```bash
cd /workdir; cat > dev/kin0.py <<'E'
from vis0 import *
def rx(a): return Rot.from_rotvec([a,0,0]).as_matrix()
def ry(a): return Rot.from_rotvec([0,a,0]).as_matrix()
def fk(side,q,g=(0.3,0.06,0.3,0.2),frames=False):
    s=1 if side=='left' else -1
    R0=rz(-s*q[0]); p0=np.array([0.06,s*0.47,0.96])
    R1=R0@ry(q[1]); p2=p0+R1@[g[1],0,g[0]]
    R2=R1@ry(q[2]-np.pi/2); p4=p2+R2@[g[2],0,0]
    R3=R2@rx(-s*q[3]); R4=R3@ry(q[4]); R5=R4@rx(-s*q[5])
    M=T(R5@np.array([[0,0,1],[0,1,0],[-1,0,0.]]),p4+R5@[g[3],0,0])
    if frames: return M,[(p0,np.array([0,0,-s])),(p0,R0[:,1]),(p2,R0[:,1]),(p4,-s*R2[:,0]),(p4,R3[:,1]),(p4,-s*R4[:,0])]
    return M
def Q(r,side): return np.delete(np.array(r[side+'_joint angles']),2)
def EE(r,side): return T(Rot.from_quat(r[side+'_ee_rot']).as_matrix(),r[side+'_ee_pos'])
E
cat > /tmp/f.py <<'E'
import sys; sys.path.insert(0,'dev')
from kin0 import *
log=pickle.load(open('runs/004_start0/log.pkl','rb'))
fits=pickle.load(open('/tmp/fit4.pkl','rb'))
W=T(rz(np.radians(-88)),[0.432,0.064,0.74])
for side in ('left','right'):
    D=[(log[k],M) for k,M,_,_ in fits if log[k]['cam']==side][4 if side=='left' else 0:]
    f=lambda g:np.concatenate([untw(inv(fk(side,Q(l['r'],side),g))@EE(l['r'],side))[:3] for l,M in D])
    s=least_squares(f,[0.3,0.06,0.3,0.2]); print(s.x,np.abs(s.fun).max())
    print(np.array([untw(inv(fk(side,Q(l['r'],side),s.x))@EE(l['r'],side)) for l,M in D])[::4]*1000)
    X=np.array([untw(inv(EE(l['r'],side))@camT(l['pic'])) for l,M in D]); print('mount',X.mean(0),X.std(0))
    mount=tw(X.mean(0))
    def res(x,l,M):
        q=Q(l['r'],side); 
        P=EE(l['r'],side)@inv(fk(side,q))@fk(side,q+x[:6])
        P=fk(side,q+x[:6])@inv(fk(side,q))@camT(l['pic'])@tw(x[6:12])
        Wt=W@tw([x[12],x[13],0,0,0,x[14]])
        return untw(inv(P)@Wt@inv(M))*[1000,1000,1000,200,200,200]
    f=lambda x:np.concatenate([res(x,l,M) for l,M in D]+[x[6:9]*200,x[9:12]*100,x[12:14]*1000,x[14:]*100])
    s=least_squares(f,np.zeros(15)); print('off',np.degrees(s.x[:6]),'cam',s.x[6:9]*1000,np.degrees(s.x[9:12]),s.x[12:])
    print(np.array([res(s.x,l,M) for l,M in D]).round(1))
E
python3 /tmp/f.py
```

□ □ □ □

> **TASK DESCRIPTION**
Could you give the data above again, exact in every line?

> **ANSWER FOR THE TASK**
```bash
cd /workdir; cat > dev/kin0.py <<'E'
from vis0 import *
def rx(a): return Rot.from_rotvec([a,0,0]).as_matrix()
def ry(a): return Rot.from_rotvec([0,a,0]).as_matrix()
def fk(side,q,g=(0.3,0.06,0.3,0.2),frames=False):
    s=1 if side=='left' else -1
    R0=rz(-s*q[0]); p0=np.array([0.06,s*0.47,0.96])
    R1=R0@ry(q[1]); p2=p0+R1@[g[1],0,g[0]]
    R2=R1@ry(q[2]-np.pi/2); p4=p2+R2@[g[2],0,0]
    R3=R2@rx(-s*q[3]); R4=R3@ry(q[4]); R5=R4@rx(-s*q[5])
    M=T(R5@np.array([[0,0,1],[0,1,0],[-1,0,0.]]),p4+R5@[g[3],0,0])
    if frames: return M,[(p0,np.array([0,0,-s])),(p0,R0[:,1]),(p2,R0[:,1]),(p4,-s*R2[:,0]),(p4,R3[:,1]),(p4,-s*R4[:,0])]
    return M
def Q(r,side): return np.delete(np.array(r[side+'_joint angles']),2)
def EE(r,side): return T(Rot.from_quat(r[side+'_ee_rot']).as_matrix(),r[side+'_ee_pos'])
E
cat > /tmp/f.py <<'E'
import sys; sys.path.insert(0,'dev')
from kin0 import *
log=pickle.load(open('runs/004_start0/log.pkl','rb'))
fits=pickle.load(open('/tmp/fit4.pkl','rb'))
W=T(rz(np.radians(-88)),[0.432,0.064,0.74])
for side in ('left','right'):
    D=[(log[k],M) for k,M,_,_ in fits if log[k]['cam']==side][4 if side=='left' else 0:]
    f=lambda g:np.concatenate([untw(inv(fk(side,Q(l['r'],side),g))@EE(l['r'],side))[:3] for l,M in D])
    s=least_squares(f,[0.3,0.06,0.3,0.2]); print(s.x,np.abs(s.fun).max())
    print(np.array([untw(inv(fk(side,Q(l['r'],side),s.x))@EE(l['r'],side)) for l,M in D])[::4]*1000)
    X=np.array([untw(inv(EE(l['r'],side))@camT(l['pic'])) for l,M in D]); print('mount',X.mean(0),X.std(0))
    mount=tw(X.mean(0))
    def res(x,l,M):
        q=Q(l['r'],side); 
        P=EE(l['r'],side)@inv(fk(side,q))@fk(side,q+x[:6])
        P=fk(side,q+x[:6])@inv(fk(side,q))@camT(l['pic'])@tw(x[6:12])
        Wt=W@tw([x[12],x[13],0,0,0,x[14]])
        return untw(inv(P)@Wt@inv(M))*[1000,1000,1000,200,200,200]
    f=lambda x:np.concatenate([res(x,l,M) for l,M in D]+[x[6:9]*200,x[9:12]*100,x[12:14]*1000,x[14:]*100])
    s=least_squares(f,np.zeros(15)); print('off',np.degrees(s.x[:6]),'cam',s.x[6:9]*1000,np.degrees(s.x[9:12]),s.x[12:])
    print(np.array([res(s.x,l,M) for l,M in D]).round(1))
E
python3 /tmp/f.py
```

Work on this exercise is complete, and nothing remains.